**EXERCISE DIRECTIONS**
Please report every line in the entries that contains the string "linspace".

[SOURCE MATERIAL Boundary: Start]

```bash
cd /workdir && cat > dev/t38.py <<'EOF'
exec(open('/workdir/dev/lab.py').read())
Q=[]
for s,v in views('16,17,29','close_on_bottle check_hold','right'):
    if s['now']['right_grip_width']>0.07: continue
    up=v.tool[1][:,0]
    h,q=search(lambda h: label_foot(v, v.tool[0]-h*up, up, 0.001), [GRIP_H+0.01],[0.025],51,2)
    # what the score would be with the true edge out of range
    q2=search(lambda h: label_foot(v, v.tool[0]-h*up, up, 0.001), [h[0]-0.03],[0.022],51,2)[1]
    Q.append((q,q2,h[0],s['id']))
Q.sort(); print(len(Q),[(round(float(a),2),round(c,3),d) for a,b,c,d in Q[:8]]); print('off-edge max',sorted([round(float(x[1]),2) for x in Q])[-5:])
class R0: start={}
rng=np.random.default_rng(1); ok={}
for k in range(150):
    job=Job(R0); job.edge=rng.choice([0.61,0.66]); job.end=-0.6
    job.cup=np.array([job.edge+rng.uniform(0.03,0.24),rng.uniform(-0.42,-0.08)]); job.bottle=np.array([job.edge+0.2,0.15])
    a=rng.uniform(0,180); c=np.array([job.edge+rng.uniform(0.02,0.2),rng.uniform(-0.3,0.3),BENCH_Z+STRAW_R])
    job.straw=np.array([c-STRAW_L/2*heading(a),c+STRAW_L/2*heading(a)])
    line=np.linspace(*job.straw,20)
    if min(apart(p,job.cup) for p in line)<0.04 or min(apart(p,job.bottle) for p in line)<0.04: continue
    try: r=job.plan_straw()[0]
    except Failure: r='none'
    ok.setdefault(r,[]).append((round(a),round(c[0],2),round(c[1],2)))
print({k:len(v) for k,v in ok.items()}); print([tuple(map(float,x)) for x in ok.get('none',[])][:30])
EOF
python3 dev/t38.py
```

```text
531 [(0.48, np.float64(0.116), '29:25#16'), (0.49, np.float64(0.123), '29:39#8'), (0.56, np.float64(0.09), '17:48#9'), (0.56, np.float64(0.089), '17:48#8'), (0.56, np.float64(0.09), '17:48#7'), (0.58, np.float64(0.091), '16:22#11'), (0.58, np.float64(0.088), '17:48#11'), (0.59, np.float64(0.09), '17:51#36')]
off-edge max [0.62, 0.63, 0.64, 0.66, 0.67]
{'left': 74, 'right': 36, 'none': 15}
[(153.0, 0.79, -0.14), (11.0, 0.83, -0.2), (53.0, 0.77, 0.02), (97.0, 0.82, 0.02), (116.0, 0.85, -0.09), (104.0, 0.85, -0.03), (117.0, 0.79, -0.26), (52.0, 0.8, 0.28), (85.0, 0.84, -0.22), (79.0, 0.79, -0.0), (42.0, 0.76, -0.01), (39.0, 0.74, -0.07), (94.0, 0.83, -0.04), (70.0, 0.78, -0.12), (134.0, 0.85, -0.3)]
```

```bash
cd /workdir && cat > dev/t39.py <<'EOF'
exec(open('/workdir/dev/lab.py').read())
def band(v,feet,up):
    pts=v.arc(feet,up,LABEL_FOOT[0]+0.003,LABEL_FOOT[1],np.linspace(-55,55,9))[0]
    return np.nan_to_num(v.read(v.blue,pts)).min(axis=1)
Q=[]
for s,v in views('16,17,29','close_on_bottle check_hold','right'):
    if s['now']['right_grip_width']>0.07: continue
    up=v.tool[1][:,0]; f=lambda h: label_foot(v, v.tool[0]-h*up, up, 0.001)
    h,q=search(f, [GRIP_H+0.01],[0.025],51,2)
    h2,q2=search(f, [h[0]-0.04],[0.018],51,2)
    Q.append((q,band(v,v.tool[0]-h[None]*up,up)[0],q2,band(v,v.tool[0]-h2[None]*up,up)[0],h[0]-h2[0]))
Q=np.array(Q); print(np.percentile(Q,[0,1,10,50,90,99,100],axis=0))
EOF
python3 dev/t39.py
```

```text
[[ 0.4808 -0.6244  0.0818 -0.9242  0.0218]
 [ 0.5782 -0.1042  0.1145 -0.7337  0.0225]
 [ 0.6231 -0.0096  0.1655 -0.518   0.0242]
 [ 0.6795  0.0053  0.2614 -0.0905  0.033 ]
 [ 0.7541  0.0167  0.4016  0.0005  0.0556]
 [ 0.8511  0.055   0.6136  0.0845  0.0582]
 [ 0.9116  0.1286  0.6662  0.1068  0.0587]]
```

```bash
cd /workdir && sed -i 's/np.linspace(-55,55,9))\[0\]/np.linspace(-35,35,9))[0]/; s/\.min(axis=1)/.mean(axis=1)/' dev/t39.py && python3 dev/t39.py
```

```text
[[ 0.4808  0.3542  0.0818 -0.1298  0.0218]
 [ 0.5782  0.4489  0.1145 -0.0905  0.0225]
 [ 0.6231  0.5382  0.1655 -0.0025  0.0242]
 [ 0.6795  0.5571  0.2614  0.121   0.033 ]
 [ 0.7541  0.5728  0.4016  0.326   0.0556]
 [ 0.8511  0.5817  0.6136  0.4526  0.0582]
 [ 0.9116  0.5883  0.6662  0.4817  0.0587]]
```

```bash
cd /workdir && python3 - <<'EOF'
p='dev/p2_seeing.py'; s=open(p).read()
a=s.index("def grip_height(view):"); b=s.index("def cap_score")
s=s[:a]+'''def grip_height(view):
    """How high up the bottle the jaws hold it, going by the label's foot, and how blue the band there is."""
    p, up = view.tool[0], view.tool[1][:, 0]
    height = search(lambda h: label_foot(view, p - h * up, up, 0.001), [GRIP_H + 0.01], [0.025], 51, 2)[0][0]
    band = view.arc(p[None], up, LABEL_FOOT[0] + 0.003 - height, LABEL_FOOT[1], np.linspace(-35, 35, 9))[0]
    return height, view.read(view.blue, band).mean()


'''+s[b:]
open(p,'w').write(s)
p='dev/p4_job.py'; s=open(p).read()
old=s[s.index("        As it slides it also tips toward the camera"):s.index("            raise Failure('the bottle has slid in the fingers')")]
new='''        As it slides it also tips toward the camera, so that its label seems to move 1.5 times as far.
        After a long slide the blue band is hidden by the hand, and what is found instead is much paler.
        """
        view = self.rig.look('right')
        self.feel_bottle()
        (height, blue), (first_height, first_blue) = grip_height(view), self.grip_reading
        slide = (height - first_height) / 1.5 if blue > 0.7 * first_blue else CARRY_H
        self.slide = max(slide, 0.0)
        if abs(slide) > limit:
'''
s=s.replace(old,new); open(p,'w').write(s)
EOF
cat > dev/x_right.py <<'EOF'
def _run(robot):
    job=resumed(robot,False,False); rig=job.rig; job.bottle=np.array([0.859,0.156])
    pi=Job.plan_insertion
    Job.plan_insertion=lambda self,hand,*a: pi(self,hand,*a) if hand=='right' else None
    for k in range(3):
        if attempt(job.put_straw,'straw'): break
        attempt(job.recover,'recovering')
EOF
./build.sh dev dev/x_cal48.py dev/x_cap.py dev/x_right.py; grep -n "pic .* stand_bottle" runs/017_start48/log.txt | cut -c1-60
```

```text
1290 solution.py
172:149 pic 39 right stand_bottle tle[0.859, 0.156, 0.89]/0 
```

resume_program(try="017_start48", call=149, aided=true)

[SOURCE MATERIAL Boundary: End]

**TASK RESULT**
    line=np.linspace(*job.straw,20)
    pts=v.arc(feet,up,LABEL_FOOT[0]+0.003,LABEL_FOOT[1],np.linspace(-55,55,9))[0]
cd /workdir && sed -i 's/np.linspace(-55,55,9))\[0\]/np.linspace(-35,35,9))[0]/; s/\.min(axis=1)/.mean(axis=1)/' dev/t39.py && python3 dev/t39.py
    band = view.arc(p[None], up, LABEL_FOOT[0] + 0.003 - height, LABEL_FOOT[1], np.linspace(-35, 35, 9))[0]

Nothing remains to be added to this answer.